Freitag, Oktober 11, 2024

Wer morgen vorn dabei sein will, darf nicht mit den Mitteln von gestern planen. Wer Weitsicht hat, wartet stattdessen auf die Technik von übermorgen. Eine Prokrastination von Rainer Sigl. 

Schauen Sie, ich hab da ja auch schon schlaflose Nächte gehabt deswegen. Wegen allem. Wegen dem Klima. Wegen der Inflation. Wegen dem Pflegenotstand, der Pensionslücke, den Antibiotika­resistenzen, dem Bevölkerungswachstum und dem allem. Und neulich, wie ich so im Halbschlaf dahindämmernd im dumpfen Jammertal meiner Sorgen wandere, erscheint mir in einem Glorienschein aus Dieselgasen und Lagerhausneonröhrenlicht der Kanzler und weist mir mit einer kantigen Kinnbewegung den Weg in die Zukunft. eFuels!

Die Augen geöffnet

Also, nicht dass eFuels konkret jetzt die Lösung für irgendein Problem wären. Weil, in Wirklichkeit versteht das schon ein durchschnittlich begabtes Kindergartenkind, dass es irgendwie ein Blödsinn ist, einen Faschingskrapfen auszupressen, wenn man eine Marillenmarmelade will. Allein dieser einleuchtende Vergleich müsste bei nicht von Boulevardschnodder zugegeifertem Frontallappen schon dazu führen, dass selbst der begeistertste Benzinbruder achselzuckend resigniert und kleinlaut den Verbrenner einmottet, und trotzdem hat mir diese geniale Nebelgranate die Augen geöffnet.

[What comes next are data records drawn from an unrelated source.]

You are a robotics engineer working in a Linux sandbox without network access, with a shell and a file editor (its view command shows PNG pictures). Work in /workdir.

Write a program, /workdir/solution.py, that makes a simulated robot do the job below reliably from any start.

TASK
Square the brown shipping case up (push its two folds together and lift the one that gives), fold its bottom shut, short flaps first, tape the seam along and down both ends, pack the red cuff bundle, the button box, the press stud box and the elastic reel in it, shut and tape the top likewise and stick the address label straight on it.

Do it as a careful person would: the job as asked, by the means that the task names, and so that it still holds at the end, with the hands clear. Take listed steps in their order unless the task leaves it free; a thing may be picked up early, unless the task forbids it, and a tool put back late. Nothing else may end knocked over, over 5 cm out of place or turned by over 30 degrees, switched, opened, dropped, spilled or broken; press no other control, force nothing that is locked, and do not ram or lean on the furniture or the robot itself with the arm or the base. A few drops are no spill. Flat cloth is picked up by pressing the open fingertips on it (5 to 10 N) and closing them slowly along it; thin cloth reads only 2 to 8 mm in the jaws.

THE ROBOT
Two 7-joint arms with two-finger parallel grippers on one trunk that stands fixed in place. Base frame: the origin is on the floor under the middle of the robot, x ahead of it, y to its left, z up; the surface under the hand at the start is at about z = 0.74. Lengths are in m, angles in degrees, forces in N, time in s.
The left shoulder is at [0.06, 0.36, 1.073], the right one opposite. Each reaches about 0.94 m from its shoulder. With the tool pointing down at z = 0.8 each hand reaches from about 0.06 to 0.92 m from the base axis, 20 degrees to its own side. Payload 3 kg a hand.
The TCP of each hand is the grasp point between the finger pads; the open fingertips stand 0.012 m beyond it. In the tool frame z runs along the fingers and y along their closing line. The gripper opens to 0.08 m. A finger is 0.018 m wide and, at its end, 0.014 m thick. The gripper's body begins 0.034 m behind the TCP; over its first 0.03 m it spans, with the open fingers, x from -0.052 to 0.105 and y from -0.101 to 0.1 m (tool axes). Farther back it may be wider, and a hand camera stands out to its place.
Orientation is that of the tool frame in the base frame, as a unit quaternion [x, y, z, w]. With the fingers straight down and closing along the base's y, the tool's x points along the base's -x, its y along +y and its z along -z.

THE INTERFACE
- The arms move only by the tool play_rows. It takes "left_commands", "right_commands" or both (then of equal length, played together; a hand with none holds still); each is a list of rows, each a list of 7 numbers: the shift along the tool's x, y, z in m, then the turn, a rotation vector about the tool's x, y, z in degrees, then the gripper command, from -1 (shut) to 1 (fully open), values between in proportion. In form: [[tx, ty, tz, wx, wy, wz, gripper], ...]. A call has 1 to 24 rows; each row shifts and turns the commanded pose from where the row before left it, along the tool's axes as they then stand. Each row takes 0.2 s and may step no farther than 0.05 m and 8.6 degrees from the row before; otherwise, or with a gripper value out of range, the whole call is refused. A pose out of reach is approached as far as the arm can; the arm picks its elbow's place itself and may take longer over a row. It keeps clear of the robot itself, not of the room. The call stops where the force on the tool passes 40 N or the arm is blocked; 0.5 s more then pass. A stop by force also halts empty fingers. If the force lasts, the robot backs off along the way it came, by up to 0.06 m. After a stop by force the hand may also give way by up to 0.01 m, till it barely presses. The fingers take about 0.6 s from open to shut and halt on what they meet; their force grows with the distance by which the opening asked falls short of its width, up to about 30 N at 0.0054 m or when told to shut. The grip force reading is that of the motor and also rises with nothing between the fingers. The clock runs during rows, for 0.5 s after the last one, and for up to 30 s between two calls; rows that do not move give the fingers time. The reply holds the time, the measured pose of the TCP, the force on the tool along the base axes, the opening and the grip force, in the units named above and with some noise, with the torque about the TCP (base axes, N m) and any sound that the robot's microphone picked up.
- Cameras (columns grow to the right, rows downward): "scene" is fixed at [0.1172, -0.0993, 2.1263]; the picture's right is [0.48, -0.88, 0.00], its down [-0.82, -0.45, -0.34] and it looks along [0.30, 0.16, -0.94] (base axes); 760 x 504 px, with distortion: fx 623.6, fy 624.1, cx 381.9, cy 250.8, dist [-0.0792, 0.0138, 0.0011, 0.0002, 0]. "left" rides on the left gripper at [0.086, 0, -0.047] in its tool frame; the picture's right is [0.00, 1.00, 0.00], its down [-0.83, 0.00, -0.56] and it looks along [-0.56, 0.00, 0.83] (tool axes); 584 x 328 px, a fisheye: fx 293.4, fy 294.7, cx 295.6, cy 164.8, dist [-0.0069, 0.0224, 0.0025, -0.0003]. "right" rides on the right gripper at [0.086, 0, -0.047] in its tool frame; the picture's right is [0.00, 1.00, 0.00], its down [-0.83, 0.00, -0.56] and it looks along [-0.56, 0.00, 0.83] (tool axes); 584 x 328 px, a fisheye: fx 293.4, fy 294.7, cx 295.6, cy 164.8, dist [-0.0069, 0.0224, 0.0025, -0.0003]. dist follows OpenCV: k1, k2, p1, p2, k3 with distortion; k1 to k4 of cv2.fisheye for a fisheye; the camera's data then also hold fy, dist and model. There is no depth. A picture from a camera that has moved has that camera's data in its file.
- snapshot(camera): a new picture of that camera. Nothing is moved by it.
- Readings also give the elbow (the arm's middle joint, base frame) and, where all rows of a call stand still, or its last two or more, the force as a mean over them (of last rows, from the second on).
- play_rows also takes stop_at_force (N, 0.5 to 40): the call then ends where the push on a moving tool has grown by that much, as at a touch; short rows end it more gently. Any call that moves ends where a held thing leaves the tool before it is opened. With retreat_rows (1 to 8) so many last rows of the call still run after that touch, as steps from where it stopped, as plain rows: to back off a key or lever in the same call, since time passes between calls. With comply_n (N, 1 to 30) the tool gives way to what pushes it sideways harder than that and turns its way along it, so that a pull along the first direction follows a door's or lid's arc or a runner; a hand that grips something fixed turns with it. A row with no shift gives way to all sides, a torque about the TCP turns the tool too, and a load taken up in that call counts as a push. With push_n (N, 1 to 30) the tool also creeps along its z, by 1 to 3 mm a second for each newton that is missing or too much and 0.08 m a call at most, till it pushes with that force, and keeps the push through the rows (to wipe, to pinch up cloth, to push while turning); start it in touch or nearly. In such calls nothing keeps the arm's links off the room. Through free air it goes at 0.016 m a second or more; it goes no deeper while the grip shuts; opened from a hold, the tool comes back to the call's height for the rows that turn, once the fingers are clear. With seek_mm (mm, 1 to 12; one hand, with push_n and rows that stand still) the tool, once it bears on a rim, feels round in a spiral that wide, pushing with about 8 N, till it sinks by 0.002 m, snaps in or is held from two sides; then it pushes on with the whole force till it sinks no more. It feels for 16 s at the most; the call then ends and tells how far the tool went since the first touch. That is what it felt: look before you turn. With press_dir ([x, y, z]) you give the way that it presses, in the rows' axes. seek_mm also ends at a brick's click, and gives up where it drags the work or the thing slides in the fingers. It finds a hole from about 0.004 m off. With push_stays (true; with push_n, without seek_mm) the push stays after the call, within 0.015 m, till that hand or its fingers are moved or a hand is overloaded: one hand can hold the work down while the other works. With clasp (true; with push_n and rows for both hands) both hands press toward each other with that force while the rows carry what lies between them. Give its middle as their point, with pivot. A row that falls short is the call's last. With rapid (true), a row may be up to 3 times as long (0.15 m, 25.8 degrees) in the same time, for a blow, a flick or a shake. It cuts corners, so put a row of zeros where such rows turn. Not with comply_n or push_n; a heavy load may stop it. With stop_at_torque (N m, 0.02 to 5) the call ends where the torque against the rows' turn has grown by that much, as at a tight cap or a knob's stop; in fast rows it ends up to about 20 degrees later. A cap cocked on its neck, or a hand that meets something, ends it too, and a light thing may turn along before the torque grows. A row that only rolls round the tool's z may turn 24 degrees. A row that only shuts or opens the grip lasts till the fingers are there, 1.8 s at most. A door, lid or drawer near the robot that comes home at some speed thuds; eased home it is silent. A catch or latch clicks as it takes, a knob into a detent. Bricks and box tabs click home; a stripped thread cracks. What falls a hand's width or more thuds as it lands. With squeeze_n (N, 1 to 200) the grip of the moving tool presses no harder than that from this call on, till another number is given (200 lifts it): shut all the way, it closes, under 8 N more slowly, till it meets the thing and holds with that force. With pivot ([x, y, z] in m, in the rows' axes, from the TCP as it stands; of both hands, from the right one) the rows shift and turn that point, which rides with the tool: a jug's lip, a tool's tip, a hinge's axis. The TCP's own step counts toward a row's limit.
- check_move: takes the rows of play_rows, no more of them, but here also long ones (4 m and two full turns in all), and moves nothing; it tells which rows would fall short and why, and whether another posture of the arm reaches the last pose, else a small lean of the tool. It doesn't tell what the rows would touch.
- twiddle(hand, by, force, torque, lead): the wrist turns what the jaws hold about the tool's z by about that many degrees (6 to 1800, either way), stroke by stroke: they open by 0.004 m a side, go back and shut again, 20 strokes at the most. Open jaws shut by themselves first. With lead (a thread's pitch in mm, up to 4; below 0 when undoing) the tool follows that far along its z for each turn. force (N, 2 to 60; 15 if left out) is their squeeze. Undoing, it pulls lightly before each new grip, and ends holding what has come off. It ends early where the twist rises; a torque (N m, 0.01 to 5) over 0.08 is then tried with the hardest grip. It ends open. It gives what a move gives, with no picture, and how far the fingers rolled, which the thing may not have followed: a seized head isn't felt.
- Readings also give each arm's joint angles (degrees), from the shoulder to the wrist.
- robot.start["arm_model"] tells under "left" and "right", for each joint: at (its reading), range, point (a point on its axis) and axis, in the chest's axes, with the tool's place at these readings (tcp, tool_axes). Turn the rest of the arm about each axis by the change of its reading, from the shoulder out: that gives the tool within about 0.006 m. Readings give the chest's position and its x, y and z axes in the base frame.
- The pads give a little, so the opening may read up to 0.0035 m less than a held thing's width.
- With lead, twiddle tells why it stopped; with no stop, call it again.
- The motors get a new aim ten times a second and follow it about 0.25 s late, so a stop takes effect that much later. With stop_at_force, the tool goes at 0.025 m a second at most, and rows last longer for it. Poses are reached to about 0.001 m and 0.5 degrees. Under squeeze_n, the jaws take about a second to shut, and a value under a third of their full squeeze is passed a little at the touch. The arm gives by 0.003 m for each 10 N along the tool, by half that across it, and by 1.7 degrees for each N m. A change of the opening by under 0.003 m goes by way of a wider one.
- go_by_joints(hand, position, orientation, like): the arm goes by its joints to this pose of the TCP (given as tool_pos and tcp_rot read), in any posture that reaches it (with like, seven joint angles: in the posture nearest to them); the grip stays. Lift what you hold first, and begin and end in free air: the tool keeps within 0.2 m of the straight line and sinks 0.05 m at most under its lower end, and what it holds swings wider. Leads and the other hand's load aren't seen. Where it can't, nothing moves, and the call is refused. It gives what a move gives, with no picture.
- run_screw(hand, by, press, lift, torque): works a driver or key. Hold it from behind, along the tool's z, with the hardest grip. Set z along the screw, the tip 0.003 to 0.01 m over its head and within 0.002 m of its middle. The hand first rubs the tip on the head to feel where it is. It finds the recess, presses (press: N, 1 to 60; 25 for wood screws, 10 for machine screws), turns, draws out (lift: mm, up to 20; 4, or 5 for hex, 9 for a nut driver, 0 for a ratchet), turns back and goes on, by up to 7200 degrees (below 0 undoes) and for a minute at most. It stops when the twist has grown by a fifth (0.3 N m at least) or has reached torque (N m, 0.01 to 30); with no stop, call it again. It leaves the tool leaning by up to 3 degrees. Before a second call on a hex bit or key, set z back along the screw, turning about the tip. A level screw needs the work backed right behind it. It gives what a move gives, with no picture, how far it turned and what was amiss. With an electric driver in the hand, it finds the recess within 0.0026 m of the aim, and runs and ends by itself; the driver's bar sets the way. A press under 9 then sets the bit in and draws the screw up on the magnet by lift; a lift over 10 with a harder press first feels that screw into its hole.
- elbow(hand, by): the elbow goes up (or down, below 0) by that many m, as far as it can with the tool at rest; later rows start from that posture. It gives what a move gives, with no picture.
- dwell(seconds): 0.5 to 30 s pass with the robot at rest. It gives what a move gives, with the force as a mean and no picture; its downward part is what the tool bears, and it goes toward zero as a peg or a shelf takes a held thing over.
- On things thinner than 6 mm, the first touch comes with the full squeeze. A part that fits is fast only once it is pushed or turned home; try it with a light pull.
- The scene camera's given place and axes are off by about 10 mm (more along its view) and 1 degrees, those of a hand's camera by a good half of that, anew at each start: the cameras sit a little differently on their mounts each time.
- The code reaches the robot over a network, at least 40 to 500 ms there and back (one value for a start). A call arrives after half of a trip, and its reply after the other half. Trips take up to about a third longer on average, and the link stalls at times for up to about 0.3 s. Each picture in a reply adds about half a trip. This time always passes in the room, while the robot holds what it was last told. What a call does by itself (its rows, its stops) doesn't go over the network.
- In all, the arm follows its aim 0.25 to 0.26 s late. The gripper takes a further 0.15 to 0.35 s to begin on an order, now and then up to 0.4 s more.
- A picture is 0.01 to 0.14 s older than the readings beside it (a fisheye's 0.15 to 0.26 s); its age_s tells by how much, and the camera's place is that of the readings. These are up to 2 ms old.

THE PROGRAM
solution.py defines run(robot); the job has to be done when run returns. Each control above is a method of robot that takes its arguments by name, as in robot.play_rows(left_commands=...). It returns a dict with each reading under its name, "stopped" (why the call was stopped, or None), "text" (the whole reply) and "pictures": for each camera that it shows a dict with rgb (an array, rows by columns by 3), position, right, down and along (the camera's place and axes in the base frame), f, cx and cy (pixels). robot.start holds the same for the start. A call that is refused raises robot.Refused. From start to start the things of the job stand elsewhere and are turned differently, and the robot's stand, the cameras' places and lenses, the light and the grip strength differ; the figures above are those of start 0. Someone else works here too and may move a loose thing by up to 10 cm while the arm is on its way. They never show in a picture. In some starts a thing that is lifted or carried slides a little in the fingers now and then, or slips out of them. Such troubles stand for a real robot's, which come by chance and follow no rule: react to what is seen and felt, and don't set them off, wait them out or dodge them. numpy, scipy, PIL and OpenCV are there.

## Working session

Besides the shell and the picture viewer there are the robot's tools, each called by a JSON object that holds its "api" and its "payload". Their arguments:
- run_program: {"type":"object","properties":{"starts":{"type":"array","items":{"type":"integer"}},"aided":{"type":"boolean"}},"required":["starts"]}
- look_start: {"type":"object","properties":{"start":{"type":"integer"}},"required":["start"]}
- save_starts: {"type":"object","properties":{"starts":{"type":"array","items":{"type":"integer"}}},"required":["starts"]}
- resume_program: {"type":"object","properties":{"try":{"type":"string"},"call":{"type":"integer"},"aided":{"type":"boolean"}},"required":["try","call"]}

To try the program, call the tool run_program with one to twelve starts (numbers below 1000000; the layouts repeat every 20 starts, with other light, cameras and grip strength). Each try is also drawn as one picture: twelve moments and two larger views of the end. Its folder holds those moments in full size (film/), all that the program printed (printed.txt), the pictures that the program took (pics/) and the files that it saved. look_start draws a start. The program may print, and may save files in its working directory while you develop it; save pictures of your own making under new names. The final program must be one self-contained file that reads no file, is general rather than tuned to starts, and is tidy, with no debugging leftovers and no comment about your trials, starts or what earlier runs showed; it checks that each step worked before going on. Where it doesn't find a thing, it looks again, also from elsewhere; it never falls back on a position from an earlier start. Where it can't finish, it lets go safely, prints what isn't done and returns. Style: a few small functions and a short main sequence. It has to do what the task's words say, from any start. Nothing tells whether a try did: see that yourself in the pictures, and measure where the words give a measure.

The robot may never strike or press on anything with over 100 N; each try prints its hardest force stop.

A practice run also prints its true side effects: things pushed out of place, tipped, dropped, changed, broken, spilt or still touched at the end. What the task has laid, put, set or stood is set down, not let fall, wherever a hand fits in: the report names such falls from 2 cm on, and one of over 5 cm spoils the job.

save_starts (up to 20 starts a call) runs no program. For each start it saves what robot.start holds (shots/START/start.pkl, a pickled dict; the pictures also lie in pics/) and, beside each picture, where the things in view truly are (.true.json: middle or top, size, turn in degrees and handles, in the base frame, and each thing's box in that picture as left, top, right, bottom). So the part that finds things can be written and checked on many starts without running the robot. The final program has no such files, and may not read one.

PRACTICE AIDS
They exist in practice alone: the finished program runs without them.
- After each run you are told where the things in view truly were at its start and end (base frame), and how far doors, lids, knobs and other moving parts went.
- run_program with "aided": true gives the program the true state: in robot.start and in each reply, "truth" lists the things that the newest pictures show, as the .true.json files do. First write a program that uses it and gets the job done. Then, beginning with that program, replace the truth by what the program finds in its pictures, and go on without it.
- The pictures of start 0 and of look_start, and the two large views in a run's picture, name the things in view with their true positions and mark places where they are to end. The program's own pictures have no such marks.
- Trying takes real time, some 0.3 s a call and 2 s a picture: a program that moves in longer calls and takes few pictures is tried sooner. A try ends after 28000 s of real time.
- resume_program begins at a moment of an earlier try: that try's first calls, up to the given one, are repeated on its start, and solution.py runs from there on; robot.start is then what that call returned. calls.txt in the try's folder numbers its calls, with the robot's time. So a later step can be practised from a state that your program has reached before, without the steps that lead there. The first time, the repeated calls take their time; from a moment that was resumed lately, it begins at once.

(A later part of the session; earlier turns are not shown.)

Weil: Wieso die Probleme von morgen heute schon angehen, wenn ich sie mit der Technologie von übermorgen vielleicht gar nicht so richtig ernst nehmen muss? Dafür steht stellvertretend mein Schlachtruf, mit dem ich von nun an den Sorgen übers Morgen begegne: eFuels!

Ich sag Ihnen: Es hat mich durchzuckt wie ein Blitz und seitdem schlaf ich wie ein Baby, ich schwör. Ab jetzt mach ich mir keine Sorgen mehr über die Klimakrise, weil mein Flugauto fährt sicher mit biologisch angebautem Gänseblümchen-Hack. eFuels! Ich zermartere mir endlich nimmer den Kopf wegen Pflegebedarf im hohen Alter, weil bis dahin knuddelt mich sowieso sicher jeden Abend eine attraktive Roboterpflegekraft in den Schlaf. eFuels!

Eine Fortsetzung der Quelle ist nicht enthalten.